We will. We're going to go and have a game of cricket now, aren't we. It's only a social game, for some charity fund they have; I only have to give it a go. Jesus, but I don't want to fuck anything up with it. I'm not going to, though, am I. I'm not going to put a foot wrong for the remainder of my earthly life.

Back outside, I look down this Fawcett Street, this skinny lane of cottages behind the timber dock at White Bay, some stone, some wooden, all sitting under the bell tower of St Augustine's, with a stretch of scrub down the waterside end, a good view of the electric power station stacks beyond that, and it's now I see the tree. In front of the place opposite. It's small, with white flowers on it, and it looks to be struggling. But it's a tree. I want one in front of our place too; I'm going to get one.
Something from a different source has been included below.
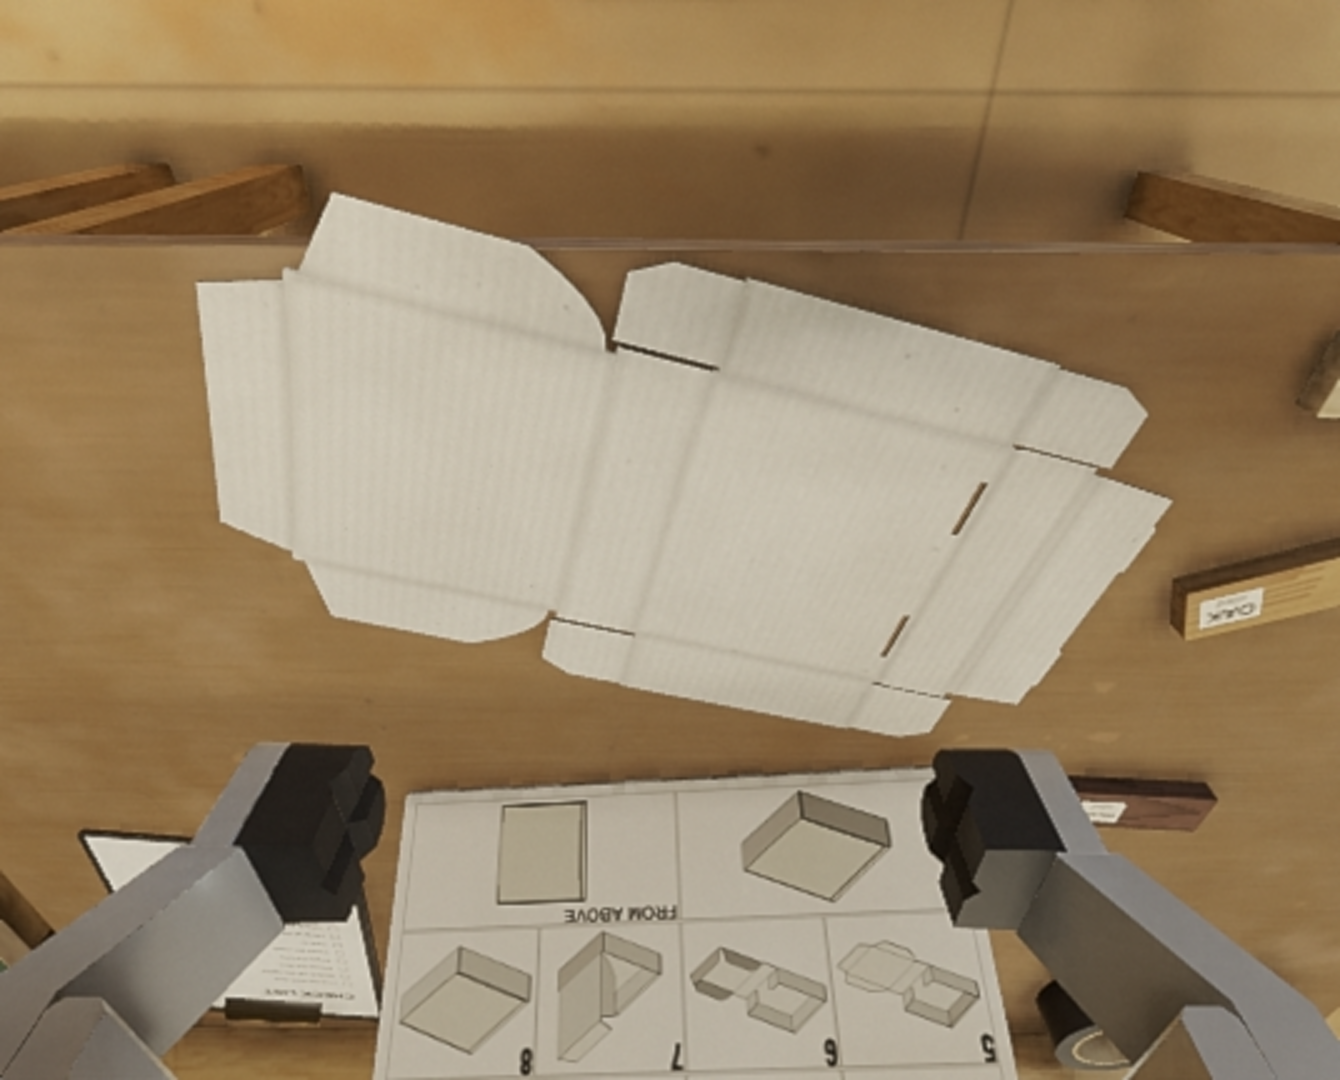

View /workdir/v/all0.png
‘That's the Opera House up there,' Mr Adams nods down Gladstone Street as we start walking, pointing out the pub verandah rising above the rooftops that way. ‘The pisser Tarzan and them go to – he lives down that corner, Stephen Street, at rolling distance; his poor mother. I'm another two streets that way, Adolphus Street, the first house next to the corner shop there.'

I look at him, set on being such a help to me, taking me under his wing, telling me which shop is best for groceries now, and I have to interrupt him to say: ‘Thanks, you know, for getting us a place. I don't know what we'd have done.'

‘You needed the hand,' he shrugs.

And the Devil in me makes me say when I should just keep it shut: ‘You've gone well out of your way.' I'm asking: so, what's the bargain here?
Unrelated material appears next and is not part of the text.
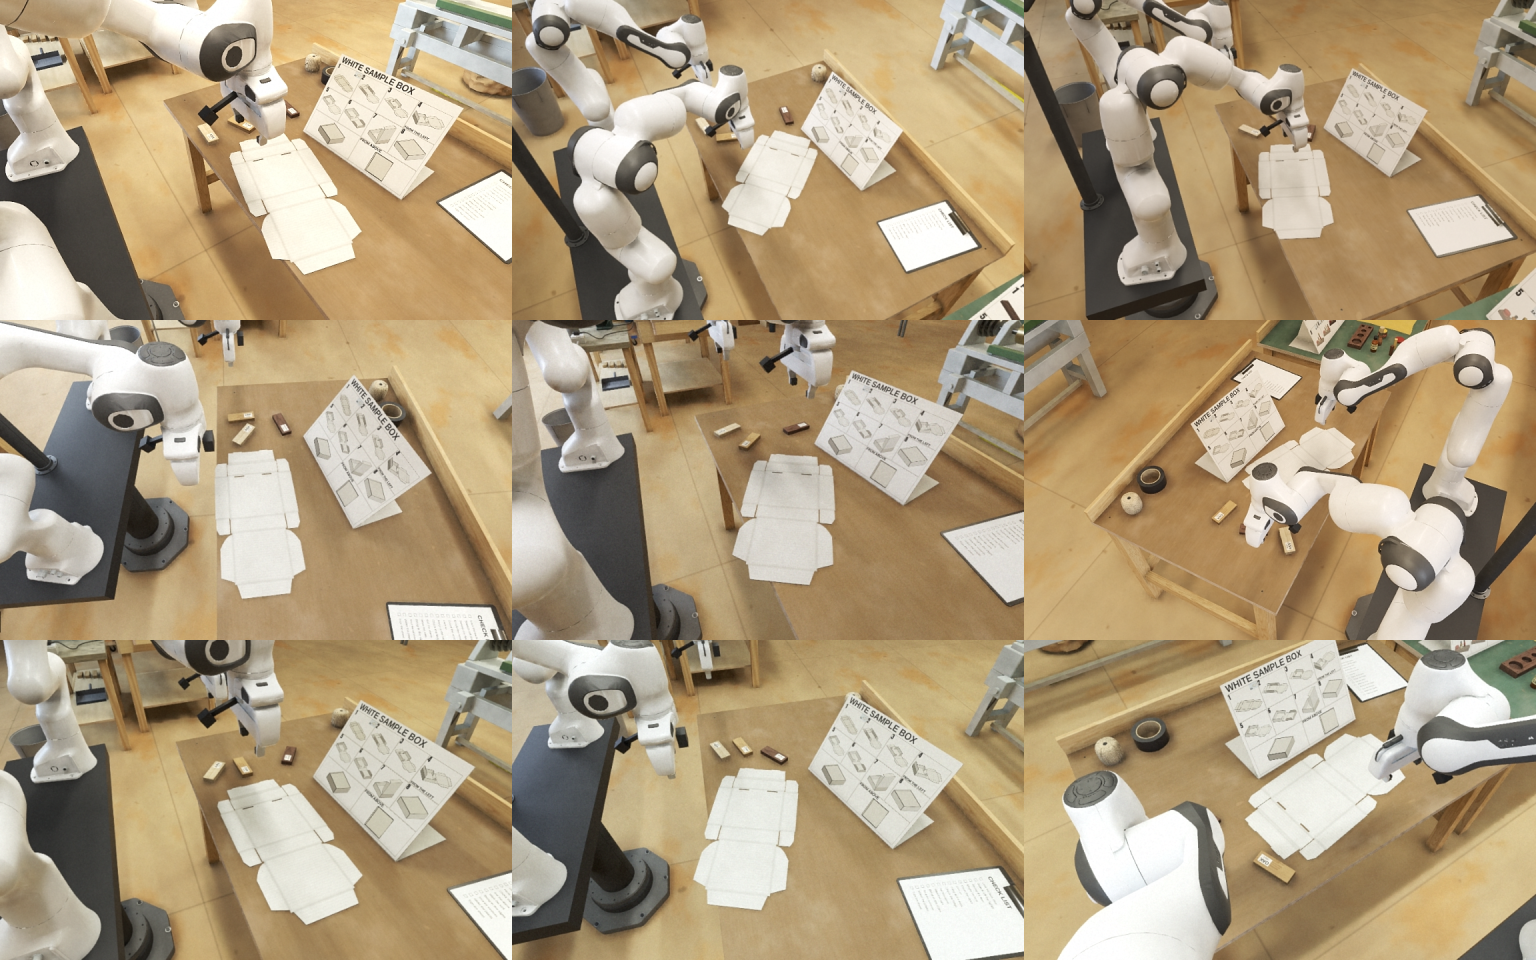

‘Nothing out of my way,' he shrugs again. ‘You're all right, and I'm a good enough judge of that. I see you work well, you're no time-wasting fool and you know the language. That's good enough for me.'

The first one is true, the second depends on the circumstances and the third has me smacked again and asking like the little folk might have been in his ear: ‘How do you know I know the language?'

‘Look on your face when I let it go at you.' He laughs, recalling it, and it makes me laugh too: if I recall it correctly, I shat my soul into a tin cup, more fear of him than the height and the swinging of the cradle for a second there.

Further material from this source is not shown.